Дело в том, что Лялечка при всей своей ветчинности со слезой была наивна до опасной грани идиотизма, доверчива и чудовищно общительна. И этот довольно хмельной для мужиков коктейль сыграл со мной в подкидного, оставив, естественно, в дураках.
Впрочем, будем честными, не перегружая Лялечкин интеллект заранее разработанными интригами. Во всем была виновата ее почти гениальная простота.
Впервые она, эта самая простота, обернулась для меня весомой, но не губительной историей одного Лялиного знакомства.
Знакомство завязалось в Москве, куда на экскурсию Лялечку отправил супруг, кажется, уже что-то почувствовавший. Ляля вернулась из столицы в радостном перевозбуждении и при первой же нашей обеденной встрече вывалила на меня… Нет, не репертуар театров, не красоты Москвы и даже не богатство ее магазинов. А — восторг по поводу внезапного московского знакомства.
— Она — чудо, чудо! А матери-одиночки — ужас, ужас! Она показывала их письма с мольбой о помощи и фотографии. Впрочем, ты сам с нею вскоре познакомишься, я пригласила ее в нашу Глухомань. У нас ведь нисколько не меньше матерей-одиночек, чем в столице, ведь правда?
Таинственная «ОНА» и вправду вскоре пожаловала.
— Ольга. Очень приятно.
Крепкое рукопожатие, умный взгляд с чуть заметной искринкой иронии, хороша собой настолько… насколько все это, вместе взятое, не соответствовало ее дружбе с глупышкой Лялей. Здравая мысль об этом вспыхнула у меня вдруг, при первом знакомстве. Но, вспыхнув, столь же внезапно и погасла, и я не успел обратить внимания на красный сигнал: «Стоп».

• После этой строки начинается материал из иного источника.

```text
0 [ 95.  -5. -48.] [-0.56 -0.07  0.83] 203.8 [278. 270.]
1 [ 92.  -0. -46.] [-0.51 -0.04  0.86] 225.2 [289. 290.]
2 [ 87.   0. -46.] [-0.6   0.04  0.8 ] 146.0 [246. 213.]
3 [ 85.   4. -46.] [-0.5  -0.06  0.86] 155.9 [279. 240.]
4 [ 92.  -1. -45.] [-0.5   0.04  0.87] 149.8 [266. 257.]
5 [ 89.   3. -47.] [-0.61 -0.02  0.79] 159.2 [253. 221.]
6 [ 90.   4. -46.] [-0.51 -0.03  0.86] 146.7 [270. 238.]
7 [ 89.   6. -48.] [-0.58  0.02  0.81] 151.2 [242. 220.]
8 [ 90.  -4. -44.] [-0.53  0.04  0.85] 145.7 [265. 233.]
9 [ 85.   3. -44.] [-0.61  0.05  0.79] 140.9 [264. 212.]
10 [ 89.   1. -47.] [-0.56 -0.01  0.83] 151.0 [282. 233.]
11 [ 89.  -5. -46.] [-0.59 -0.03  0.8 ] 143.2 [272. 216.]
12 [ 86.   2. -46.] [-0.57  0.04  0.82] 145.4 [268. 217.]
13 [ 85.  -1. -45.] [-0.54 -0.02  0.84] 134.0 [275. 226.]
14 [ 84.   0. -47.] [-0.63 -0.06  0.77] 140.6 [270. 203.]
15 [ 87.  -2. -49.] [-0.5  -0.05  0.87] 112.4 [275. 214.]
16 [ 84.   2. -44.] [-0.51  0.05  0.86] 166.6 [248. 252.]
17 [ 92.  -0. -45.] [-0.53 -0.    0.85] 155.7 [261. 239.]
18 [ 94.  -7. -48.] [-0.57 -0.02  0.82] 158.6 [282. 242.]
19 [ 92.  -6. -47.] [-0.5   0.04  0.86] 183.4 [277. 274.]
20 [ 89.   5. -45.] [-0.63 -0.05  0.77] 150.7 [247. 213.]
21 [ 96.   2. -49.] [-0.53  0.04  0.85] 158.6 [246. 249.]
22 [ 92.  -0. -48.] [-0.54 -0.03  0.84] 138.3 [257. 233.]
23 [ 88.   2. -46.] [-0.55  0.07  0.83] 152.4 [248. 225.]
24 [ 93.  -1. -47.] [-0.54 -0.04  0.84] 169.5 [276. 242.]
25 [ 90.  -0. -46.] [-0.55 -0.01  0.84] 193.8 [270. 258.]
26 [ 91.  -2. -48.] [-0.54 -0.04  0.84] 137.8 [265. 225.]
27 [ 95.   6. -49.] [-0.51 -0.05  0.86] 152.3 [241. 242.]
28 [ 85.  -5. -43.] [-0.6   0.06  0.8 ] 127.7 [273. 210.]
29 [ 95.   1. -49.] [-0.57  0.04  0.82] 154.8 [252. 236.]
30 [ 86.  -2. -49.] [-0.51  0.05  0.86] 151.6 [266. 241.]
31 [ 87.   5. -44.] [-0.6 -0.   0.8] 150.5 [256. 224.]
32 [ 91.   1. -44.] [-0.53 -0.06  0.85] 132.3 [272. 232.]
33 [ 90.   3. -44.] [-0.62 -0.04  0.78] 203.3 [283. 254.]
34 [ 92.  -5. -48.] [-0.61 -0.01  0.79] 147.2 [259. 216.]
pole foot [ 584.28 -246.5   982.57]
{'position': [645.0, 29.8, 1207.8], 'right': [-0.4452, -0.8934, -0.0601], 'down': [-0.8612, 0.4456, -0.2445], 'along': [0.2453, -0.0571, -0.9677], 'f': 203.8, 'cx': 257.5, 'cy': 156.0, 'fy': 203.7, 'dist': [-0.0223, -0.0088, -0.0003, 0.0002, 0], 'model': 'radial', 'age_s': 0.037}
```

Выяснилось, что она, то бишь Ольга, и впрямь невероятно озабочена судьбой всеми позабытых матерей-одиночек и их полунадзорных — в лучшем случае — скороспелых детей. Она писала статьи в газеты, привлекая общественное внимание, трижды обращалась с письмами в правительство и в конце концов получила согласие на создание некоего общественного фонда в помощь этим самым легкомысленным матерям. Ей даже предоставили помещение — знаю о статьях, письмах, разрешении власть предержащих из копий всех этих письменных следов борьбы за справедливость. Она притащила толстую папку и показывала ее всем, кому надо показывать в нашей Глухомани. А показывать надо было тем, кто имеет доступ к внутренним социальным фондам предприятий, каковых в нашей Глухомани оказалось достаточно. Вызвав острое желание помочь несчастным — а это она умела делать, уж поверьте! — Ольга просила наличными, ссылаясь на долги, которые успела наделать, затеяв ремонт в полученном помещении.